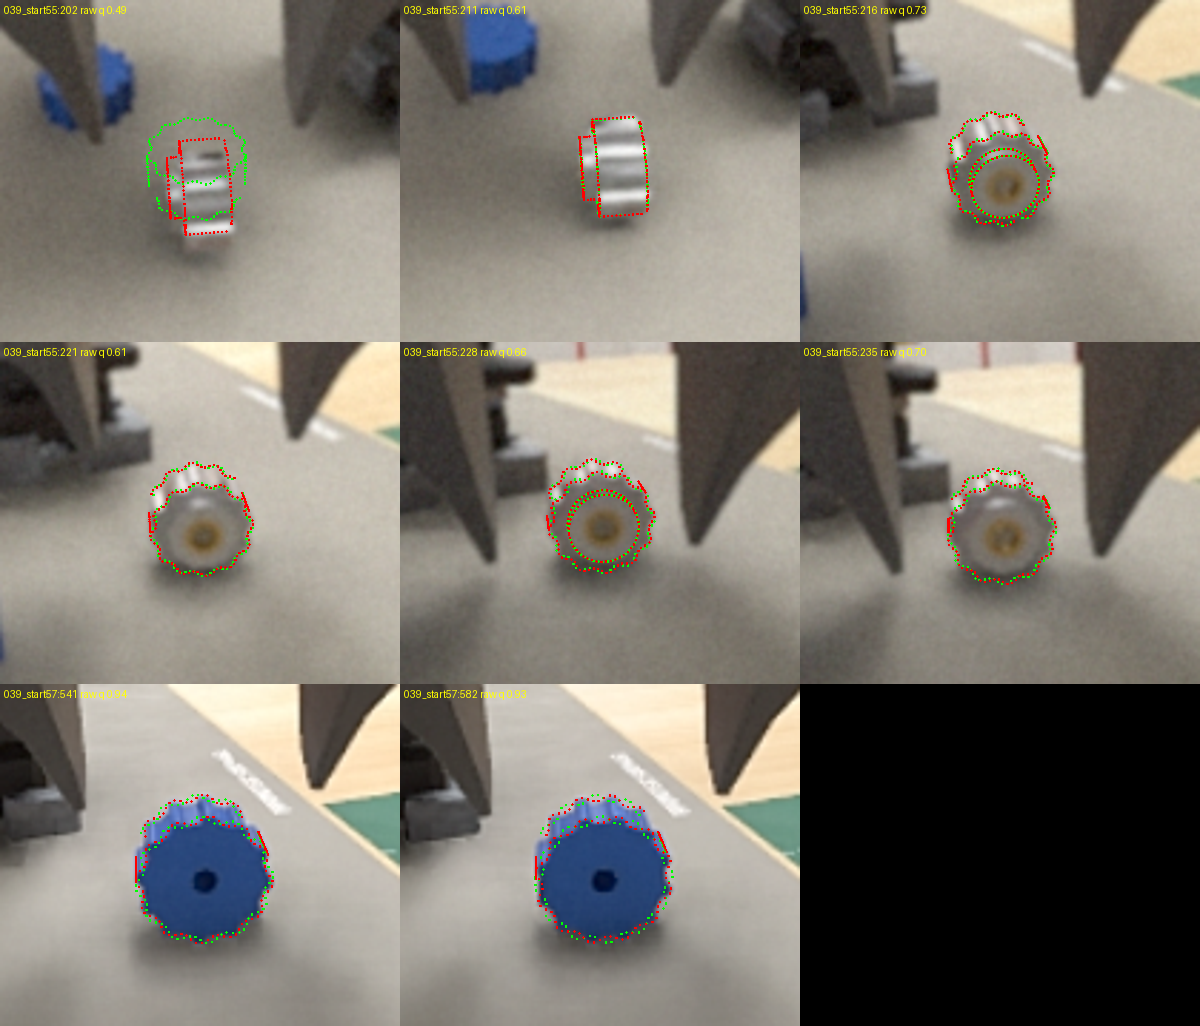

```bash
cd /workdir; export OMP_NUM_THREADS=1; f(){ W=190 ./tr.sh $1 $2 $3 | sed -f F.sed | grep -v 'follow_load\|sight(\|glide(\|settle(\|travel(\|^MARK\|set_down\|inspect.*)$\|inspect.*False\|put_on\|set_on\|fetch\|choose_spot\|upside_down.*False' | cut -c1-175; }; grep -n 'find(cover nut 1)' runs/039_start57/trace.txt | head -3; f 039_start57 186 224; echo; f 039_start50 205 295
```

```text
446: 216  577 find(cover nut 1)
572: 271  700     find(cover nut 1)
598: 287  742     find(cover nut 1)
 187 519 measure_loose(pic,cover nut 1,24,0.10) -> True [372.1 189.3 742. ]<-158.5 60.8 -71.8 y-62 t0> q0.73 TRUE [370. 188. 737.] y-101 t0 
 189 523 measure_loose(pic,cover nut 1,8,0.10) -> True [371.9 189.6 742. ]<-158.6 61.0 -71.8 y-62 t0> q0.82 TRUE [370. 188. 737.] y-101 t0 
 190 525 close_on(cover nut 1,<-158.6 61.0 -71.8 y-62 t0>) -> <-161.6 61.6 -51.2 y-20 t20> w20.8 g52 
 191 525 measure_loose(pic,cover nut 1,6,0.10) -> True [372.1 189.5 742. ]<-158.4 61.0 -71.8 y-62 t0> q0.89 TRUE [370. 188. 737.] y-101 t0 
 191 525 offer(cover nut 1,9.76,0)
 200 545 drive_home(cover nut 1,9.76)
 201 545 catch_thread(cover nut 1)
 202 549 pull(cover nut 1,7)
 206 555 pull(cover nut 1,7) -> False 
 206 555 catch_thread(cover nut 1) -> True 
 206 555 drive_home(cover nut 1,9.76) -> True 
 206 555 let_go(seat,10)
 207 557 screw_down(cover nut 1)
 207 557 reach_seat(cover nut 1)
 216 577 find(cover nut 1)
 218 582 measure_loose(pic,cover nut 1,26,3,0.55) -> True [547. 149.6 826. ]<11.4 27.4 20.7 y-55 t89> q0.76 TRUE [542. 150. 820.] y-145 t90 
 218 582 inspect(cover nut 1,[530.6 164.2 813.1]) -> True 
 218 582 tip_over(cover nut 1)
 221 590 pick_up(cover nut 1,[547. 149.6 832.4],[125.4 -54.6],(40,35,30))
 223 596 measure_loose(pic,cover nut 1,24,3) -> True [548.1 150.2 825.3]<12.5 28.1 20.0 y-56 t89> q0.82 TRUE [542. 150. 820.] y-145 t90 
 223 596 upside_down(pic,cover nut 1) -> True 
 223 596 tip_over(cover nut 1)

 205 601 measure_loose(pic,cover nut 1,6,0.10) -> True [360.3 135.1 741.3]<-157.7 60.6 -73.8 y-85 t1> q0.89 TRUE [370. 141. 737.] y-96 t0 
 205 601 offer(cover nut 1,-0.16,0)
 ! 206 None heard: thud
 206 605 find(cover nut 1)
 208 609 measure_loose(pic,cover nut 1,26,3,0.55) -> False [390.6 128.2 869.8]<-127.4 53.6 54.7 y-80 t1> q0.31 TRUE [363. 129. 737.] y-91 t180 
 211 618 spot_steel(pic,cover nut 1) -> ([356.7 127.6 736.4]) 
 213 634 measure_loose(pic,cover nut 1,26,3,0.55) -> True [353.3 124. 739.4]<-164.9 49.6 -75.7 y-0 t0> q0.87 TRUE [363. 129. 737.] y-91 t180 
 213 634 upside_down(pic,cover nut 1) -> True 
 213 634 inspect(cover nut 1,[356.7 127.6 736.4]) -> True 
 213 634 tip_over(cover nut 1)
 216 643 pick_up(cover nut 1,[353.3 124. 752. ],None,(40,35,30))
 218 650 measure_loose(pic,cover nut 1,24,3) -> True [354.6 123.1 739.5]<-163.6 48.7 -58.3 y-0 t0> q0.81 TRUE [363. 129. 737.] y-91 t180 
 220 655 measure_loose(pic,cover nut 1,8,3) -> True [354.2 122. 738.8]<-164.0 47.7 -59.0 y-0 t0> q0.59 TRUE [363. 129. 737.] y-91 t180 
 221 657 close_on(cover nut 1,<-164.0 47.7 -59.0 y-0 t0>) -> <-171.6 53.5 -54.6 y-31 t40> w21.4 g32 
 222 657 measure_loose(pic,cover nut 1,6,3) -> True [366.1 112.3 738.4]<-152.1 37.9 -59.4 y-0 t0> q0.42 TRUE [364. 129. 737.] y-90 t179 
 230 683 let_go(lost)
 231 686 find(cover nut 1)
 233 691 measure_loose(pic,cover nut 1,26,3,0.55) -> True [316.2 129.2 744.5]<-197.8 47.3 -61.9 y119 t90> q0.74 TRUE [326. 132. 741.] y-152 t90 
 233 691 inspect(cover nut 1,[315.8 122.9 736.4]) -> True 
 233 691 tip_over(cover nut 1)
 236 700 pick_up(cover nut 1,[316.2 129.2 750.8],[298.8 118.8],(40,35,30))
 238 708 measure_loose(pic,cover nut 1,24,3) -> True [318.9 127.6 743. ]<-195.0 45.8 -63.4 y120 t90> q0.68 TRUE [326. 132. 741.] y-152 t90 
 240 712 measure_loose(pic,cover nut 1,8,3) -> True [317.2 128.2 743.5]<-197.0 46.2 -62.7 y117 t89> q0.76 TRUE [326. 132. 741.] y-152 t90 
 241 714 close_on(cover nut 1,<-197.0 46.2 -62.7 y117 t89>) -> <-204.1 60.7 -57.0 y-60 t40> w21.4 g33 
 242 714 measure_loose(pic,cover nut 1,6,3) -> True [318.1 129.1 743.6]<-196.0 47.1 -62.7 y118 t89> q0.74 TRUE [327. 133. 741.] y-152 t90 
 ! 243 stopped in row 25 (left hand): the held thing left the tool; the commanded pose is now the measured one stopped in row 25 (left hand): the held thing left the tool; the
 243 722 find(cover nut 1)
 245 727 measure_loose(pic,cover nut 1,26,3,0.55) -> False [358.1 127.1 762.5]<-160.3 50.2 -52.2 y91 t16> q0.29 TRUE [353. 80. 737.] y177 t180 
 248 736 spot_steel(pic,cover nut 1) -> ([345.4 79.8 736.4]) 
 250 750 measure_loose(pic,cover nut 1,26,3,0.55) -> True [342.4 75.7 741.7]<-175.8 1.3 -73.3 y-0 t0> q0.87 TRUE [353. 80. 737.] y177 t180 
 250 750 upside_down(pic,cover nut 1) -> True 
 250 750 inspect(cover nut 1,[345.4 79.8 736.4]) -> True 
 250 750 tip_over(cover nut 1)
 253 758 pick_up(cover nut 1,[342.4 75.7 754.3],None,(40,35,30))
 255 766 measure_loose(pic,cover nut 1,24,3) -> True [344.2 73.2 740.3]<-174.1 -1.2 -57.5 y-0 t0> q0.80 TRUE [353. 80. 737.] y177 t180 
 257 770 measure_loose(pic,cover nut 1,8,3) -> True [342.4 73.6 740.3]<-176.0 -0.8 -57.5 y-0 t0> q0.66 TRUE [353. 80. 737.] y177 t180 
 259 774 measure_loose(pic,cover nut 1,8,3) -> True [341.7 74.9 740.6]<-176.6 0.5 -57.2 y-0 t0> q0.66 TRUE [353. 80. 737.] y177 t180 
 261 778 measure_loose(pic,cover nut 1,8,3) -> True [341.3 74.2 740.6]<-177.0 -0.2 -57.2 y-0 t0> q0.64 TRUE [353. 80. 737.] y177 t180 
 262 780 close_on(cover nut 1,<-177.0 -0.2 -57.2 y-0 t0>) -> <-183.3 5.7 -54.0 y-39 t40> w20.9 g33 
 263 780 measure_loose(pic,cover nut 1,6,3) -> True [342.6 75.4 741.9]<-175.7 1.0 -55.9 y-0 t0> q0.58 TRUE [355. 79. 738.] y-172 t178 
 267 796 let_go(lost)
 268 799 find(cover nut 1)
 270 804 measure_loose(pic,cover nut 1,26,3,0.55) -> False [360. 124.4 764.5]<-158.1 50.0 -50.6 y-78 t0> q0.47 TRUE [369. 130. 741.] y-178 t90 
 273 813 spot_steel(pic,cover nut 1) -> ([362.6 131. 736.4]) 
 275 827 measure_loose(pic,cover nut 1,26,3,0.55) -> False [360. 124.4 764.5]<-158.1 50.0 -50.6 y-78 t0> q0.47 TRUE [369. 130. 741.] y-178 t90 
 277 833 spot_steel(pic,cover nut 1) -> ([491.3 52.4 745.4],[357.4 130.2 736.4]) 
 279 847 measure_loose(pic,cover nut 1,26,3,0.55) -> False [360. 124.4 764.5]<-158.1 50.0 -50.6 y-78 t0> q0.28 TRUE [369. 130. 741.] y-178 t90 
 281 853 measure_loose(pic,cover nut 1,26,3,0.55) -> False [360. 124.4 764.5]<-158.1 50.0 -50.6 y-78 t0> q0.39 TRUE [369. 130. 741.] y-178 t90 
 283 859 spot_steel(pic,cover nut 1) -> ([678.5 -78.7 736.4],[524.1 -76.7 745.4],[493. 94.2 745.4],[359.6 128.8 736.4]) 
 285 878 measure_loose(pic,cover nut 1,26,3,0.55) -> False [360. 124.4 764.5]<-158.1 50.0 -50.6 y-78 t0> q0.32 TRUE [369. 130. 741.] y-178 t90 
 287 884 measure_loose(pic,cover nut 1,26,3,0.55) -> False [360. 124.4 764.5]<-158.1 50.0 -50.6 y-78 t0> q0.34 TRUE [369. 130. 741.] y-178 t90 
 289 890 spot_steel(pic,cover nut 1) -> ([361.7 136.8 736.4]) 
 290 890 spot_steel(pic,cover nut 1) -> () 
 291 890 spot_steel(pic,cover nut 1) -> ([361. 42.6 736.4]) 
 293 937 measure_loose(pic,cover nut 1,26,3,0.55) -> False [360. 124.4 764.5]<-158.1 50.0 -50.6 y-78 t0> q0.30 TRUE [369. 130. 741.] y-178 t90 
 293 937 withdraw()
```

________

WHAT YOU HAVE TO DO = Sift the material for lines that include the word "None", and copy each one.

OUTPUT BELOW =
 ! 206 None heard: thud
 216 643 pick_up(cover nut 1,[353.3 124. 752. ],None,(40,35,30))
 253 758 pick_up(cover nut 1,[342.4 75.7 754.3],None,(40,35,30))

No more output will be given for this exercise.